= Denis Brownell Murphy =

Irish painter

Denis Brownell Murphy (c. 1745–1755 – 1842) was an Irish miniature-painter.

== Life ==
Denis Brownell Murphy was a native of Dublin. He was a patriot and strong sympathiser with the cause of United Ireland in 1798, but in that year removed for professional reasons to Whitehaven in England with his wife and family. In 1802 they removed to Newcastle-on-Tyne, but in 1803 came to London, settling first at Hanwell. Murphy had considerable practice as a miniature-painter, and was in that capacity attached to the household of Princess Charlotte, being in 1810 appointed painter in ordinary to Her Royal Highness. He copied one or two of Lely's famous Beauties, then at Windsor Castle (afterwards at Hampton Court), and by command of the Princess completed a series of miniature copies of these, adding some from pictures not at Windsor. Murphy had apartments assigned him at Windsor during the progress of this work, which was from time to time inspected and approved by the royal family. The set was not completed at the time of the Princess's death, which put an end to the work and to Murphy's connection with the court. The paintings were sent in to Prince Leopold, with a claim for payment, but to the painter's great disappointment were declined and returned. The set were, however, purchased by a friend, Sir Gerard Noel, and it was suggested that use should be made of them by having them engraved as a series, with illustrative text from the pen of Murphy's daughter, Mrs. Anna Brownell Jameson. This work was successfully completed and published in 1833 under the title of The Beauties of the Court of King Charles the Second. Murphy occasionally exhibited miniatures in enamel or on ivory at the Royal Academy from 1800 to 1827, but his work did not attain any great distinction. The latter part of his life was very closely connected with that of his more famous daughter, Mrs. Jameson.

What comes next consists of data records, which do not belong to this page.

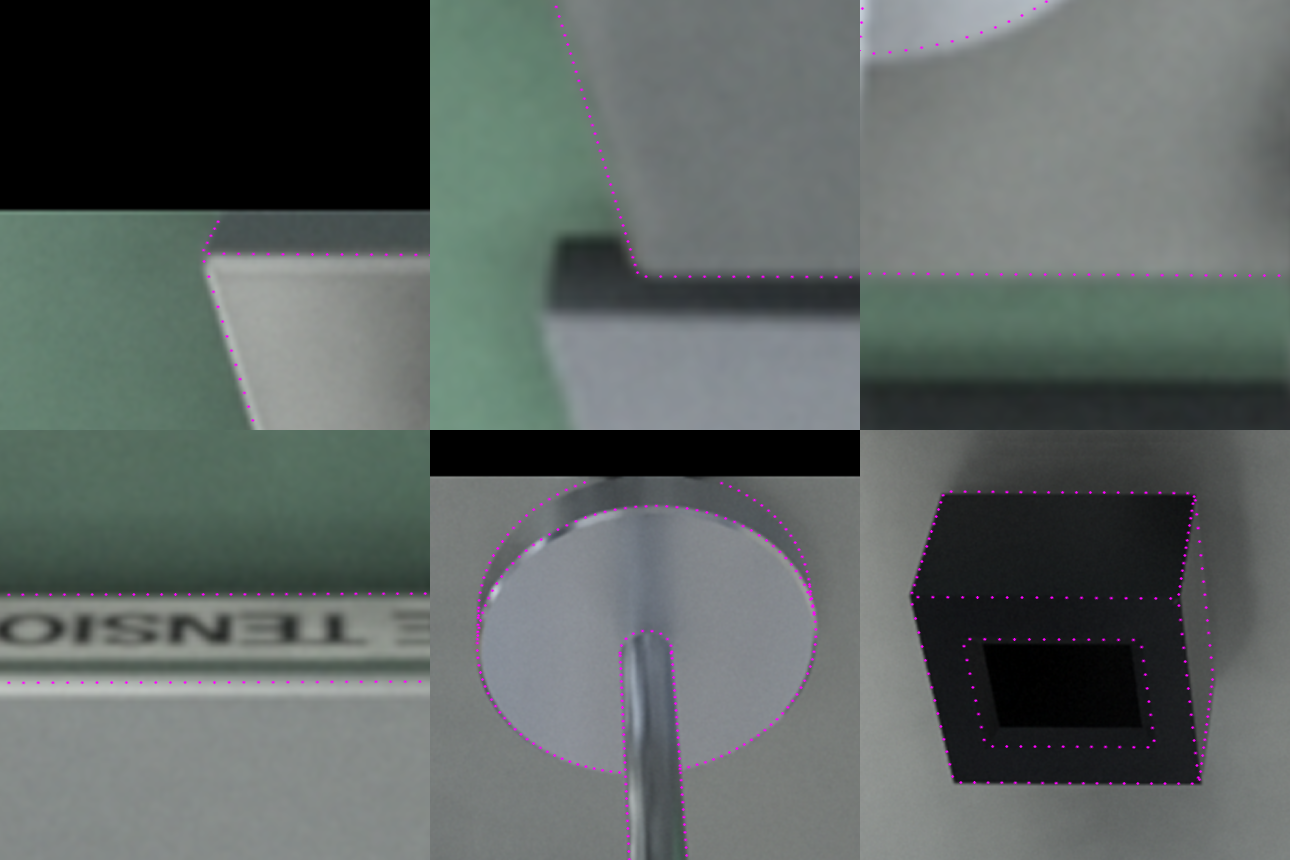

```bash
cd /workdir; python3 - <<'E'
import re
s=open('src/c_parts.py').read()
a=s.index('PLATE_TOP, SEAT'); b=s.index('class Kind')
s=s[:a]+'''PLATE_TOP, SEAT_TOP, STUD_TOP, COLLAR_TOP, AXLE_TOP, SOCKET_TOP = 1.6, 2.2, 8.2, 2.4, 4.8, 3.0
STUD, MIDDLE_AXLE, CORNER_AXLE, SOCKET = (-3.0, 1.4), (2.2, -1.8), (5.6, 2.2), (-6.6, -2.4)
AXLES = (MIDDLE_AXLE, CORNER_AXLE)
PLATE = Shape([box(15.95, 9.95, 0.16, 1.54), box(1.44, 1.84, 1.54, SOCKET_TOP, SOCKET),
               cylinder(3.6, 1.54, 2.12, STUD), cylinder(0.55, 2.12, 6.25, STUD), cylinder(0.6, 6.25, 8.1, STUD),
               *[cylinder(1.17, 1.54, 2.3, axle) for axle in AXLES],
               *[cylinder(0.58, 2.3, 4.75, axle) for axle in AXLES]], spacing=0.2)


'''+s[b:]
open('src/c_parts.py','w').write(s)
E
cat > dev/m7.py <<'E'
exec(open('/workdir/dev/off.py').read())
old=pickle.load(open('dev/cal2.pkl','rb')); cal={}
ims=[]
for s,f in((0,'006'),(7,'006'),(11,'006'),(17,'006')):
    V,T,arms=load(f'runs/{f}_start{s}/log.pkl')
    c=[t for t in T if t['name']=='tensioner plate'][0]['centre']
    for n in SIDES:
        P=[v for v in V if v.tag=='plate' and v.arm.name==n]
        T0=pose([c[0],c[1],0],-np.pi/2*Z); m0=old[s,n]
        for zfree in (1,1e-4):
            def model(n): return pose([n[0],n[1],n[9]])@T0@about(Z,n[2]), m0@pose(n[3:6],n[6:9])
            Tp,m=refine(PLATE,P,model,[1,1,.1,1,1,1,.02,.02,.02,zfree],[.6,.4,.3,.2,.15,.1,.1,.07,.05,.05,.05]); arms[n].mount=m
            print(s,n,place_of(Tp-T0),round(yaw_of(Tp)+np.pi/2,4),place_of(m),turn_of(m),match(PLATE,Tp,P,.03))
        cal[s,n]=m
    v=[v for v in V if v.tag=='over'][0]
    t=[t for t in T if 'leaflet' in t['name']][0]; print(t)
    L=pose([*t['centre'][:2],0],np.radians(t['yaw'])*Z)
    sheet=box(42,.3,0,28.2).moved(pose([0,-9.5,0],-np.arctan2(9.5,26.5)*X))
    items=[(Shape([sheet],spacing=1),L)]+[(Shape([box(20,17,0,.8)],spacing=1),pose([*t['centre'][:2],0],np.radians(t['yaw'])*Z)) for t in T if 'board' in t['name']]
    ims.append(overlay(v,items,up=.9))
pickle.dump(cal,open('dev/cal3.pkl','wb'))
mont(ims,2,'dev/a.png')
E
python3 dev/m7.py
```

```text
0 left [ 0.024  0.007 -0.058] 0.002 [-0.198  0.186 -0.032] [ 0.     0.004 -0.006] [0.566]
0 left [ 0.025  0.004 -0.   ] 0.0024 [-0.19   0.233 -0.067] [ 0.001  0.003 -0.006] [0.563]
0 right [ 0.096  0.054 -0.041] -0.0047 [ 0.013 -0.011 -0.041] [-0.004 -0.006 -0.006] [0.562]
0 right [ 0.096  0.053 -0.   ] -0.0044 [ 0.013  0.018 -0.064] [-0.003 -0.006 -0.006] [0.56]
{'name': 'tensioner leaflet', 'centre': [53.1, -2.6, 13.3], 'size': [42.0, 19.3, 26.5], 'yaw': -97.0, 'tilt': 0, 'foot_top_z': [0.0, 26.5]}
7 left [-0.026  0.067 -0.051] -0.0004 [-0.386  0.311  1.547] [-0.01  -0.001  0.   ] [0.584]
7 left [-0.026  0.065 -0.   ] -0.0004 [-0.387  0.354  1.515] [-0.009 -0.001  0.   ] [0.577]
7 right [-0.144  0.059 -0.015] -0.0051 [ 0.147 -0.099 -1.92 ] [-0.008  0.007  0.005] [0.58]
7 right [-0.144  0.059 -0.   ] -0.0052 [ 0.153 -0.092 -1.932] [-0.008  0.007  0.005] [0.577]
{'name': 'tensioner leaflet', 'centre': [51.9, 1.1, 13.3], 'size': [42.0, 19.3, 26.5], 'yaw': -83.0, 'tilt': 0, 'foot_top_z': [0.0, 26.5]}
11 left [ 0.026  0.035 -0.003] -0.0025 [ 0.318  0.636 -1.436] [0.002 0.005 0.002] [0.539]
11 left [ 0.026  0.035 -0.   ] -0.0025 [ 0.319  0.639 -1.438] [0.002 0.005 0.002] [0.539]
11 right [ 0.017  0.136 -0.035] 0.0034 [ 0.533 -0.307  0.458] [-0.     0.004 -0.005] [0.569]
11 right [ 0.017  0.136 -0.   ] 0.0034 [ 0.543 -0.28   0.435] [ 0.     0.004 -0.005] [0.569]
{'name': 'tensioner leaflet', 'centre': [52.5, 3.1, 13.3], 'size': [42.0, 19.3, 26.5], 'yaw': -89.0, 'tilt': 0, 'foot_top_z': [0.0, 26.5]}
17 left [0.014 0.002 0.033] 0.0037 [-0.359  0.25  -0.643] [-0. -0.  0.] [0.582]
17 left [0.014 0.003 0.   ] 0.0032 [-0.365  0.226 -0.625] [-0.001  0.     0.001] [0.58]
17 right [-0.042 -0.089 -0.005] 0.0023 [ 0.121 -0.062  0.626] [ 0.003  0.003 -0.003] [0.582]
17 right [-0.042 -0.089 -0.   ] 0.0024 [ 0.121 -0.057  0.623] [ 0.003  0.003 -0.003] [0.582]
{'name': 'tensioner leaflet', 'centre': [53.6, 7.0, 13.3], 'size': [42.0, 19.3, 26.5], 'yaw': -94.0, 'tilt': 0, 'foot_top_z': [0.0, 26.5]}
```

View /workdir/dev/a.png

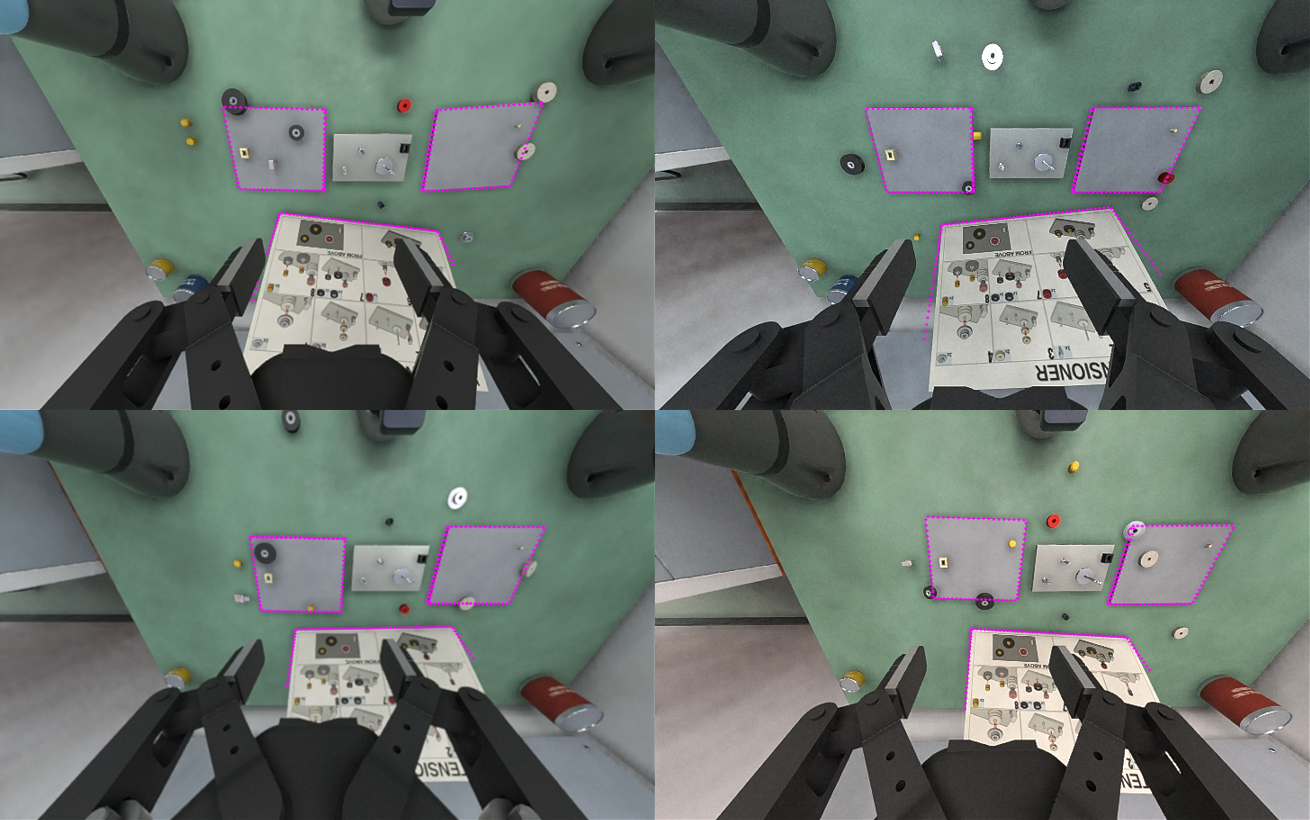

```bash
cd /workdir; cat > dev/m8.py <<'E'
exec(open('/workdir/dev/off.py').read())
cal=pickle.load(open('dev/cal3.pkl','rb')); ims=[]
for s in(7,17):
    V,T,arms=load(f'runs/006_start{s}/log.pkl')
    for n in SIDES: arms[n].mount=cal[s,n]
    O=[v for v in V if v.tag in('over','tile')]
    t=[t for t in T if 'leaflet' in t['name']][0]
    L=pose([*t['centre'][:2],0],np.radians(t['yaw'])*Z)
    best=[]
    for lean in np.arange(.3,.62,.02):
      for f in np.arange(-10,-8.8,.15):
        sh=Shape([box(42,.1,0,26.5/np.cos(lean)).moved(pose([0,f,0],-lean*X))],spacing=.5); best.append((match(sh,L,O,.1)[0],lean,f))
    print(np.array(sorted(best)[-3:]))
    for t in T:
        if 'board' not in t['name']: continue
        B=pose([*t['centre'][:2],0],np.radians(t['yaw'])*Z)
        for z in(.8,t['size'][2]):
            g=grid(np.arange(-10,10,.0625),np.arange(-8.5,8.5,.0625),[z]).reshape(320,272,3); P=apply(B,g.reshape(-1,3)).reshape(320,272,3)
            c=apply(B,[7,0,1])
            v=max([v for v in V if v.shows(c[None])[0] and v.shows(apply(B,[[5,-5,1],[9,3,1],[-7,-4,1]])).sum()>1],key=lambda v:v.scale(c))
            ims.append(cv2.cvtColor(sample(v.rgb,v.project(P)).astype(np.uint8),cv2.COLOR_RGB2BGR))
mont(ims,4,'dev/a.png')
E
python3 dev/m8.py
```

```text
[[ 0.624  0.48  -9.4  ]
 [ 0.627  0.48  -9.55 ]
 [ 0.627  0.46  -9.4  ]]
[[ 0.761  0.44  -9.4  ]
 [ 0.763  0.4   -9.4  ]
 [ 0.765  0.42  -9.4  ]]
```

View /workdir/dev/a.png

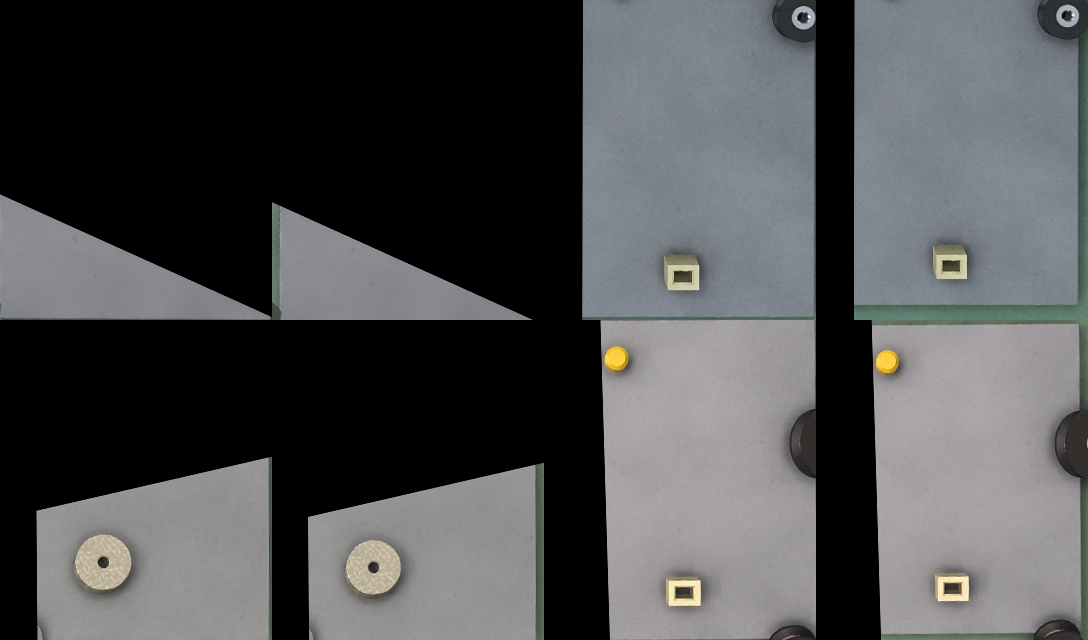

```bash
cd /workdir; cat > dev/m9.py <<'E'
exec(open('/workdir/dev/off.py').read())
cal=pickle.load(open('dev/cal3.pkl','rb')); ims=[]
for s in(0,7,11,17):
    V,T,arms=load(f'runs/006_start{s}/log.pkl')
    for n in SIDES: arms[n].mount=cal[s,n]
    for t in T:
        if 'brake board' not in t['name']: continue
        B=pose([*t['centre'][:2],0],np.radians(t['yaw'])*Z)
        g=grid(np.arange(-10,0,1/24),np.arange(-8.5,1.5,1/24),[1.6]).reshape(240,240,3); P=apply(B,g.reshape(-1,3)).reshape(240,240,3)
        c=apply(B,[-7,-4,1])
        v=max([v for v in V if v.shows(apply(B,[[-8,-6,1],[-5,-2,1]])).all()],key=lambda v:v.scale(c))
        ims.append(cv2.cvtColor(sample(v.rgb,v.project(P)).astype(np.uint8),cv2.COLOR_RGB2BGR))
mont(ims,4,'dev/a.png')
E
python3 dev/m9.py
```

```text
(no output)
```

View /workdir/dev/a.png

Murphy died in March 1842, leaving by his wife, who survived him, five daughters, of whom the eldest, Anna Brownell, married Robert Jameson, and was the well-known writer on art. Of the others, Camilla became Mrs. Sherwin, and died on 28 May 1886, at Brighton, aged 87, and Louisa became Mrs. Bate, while Eliza and Charlotte Alicia died unmarried, the former at Brighton on 31 March 1874 in her seventy-ninth year, the latter at Ealing on 13 June 1876, aged 71.

== Bibliography ==
- Caffrey, Paul (2009). "Murphy, Denis Brownell". In Dictionary of Irish Biography. Cambridge University Press, Royal Irish Academy. n.p.
- Cust, Lionel Henry
- Strickland, Walter G. (1968). "Murphy, Denis Brownell". In A Dictionary of Irish Artists. Vol. 2. New York, NY: Hacker Art Books. pp. 157–159.